Brian Stempeck, Chief Client Officer at The Trade Desk
The upfronts are upon us, signifying the two week period where ad buyers commit to their TV buys for the year ahead. But advertisers are entering this season with a closer eye on the opportunities available in Connected TV.
Viewership is up big, by more than 65% over the past year, and now accounts for 8.1% of total TV viewing for adults 18-49 in the US. Major TV players are adjusting their strategy to cater to the cord-cutting market transformation. Audiences continue to fragment across devices and screens; according to Comscore, the average household has 10 connected devices, and that figure rises to 19 devices among households with at least 4 people.
Though progress has been made, ConnectedTV is still solidifying its position in an advertiser’s media plan. We’re still in the test phases, as budgets are maxing out in the 8-figure range. But with 74% penetration for Connected TV, the opportunity is clear. What will it take to see a bigger shift in broadcast dollars?
First, we need to understand the macro trends and address some underlying challenges:
Connected TV inventory needs to prove its scale: For advertisers who are hungry for scale, there’s still too much complexity to navigate across different platforms and providers. Demand-side platforms (DSPs) can fix this fragmentation. Programmatic buying can combine inventory and add scale by aggregating direct buys, accumulating reach and managing frequency across multiple over-the-top publishers.
Networks need a compelling alternative to the ‘bird in hand’: If a network can sell 90% of its inventory at the upfronts for more than it did last year, that’s considered a win by management and Wall Street alike. Meaning, a TV seller has no financial incentive to change. Programmatic buyers have to be willing to pay a higher CPM for better targeting and higher performing campaigns. Better CPMs and better yield are the only way to move the needle for content owners and networks.
End the agency turf war between TV & digital buyers: TV and digital agency teams need to come together to structure upfront deals with both of their objectives in mind. TV agency buyers typically bring an amazing understanding of pricing, value, audience indexing, contextual relevance and scale. Digital and programmatic buyers are experts in audience targeting, analytics and optimization. Both are critical during this evolution.

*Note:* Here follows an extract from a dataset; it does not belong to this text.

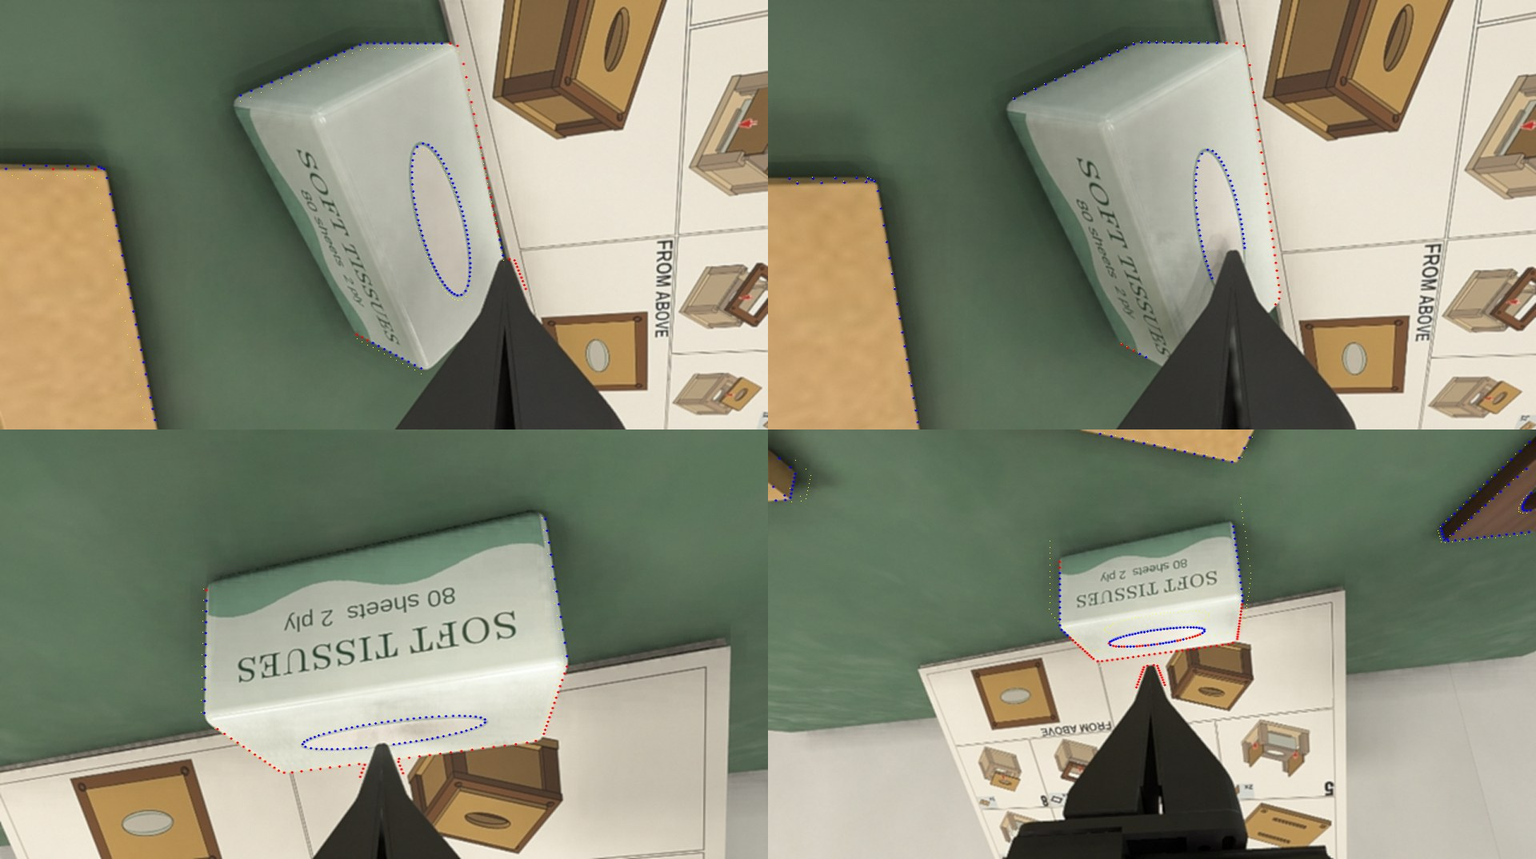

Deliver hybrid performance metrics: In order for Connected TV to scale, we must speak the language of both TV and programmatic. Nielsen remains the TV measurement leader . Measuring Nielsen GRPs on Connected TV is a must-have to compare apples-to-apples. Phase two is tying in business results. For example, if you can tie the CTV user to a device graph, you can understand whether a Roku ad drove an online sale, or a store visit. Connected TV becomes another device on the device graph and another channel on a coordinated, holistic media plan.
Transparency is table stakes: The early days of programmatic TV have too often involved middlemen who aggregate TV inventory, layer on some data, and then double the CPM. An intermediary can add value, for sure. But for premium inventory to go programmatic, the lion’s share must go to the programmer and content creator. For Connected TV to scale, sellers will demand transparency.
Improve consumer experience, or else: Connected TV is still a cumbersome experience for the consumer. They have to navigate lots of different apps. They have to constantly authenticate to get access to content. And then during the show, they are often subjected to multiple viewings of the same ad, sometimes in the same pod. A higher CPM for a targeted ad means fewer ad repetition for consumers, not to mention a broader range of ads.
The future of TV is over the Internet, and it will be ad funded. The current challenge of our industry is to show fewer ads and to make them more relevant. We are optimistic about the future of TV, but buyers have to be willing to pay more for fewer, but better targeted TV ads.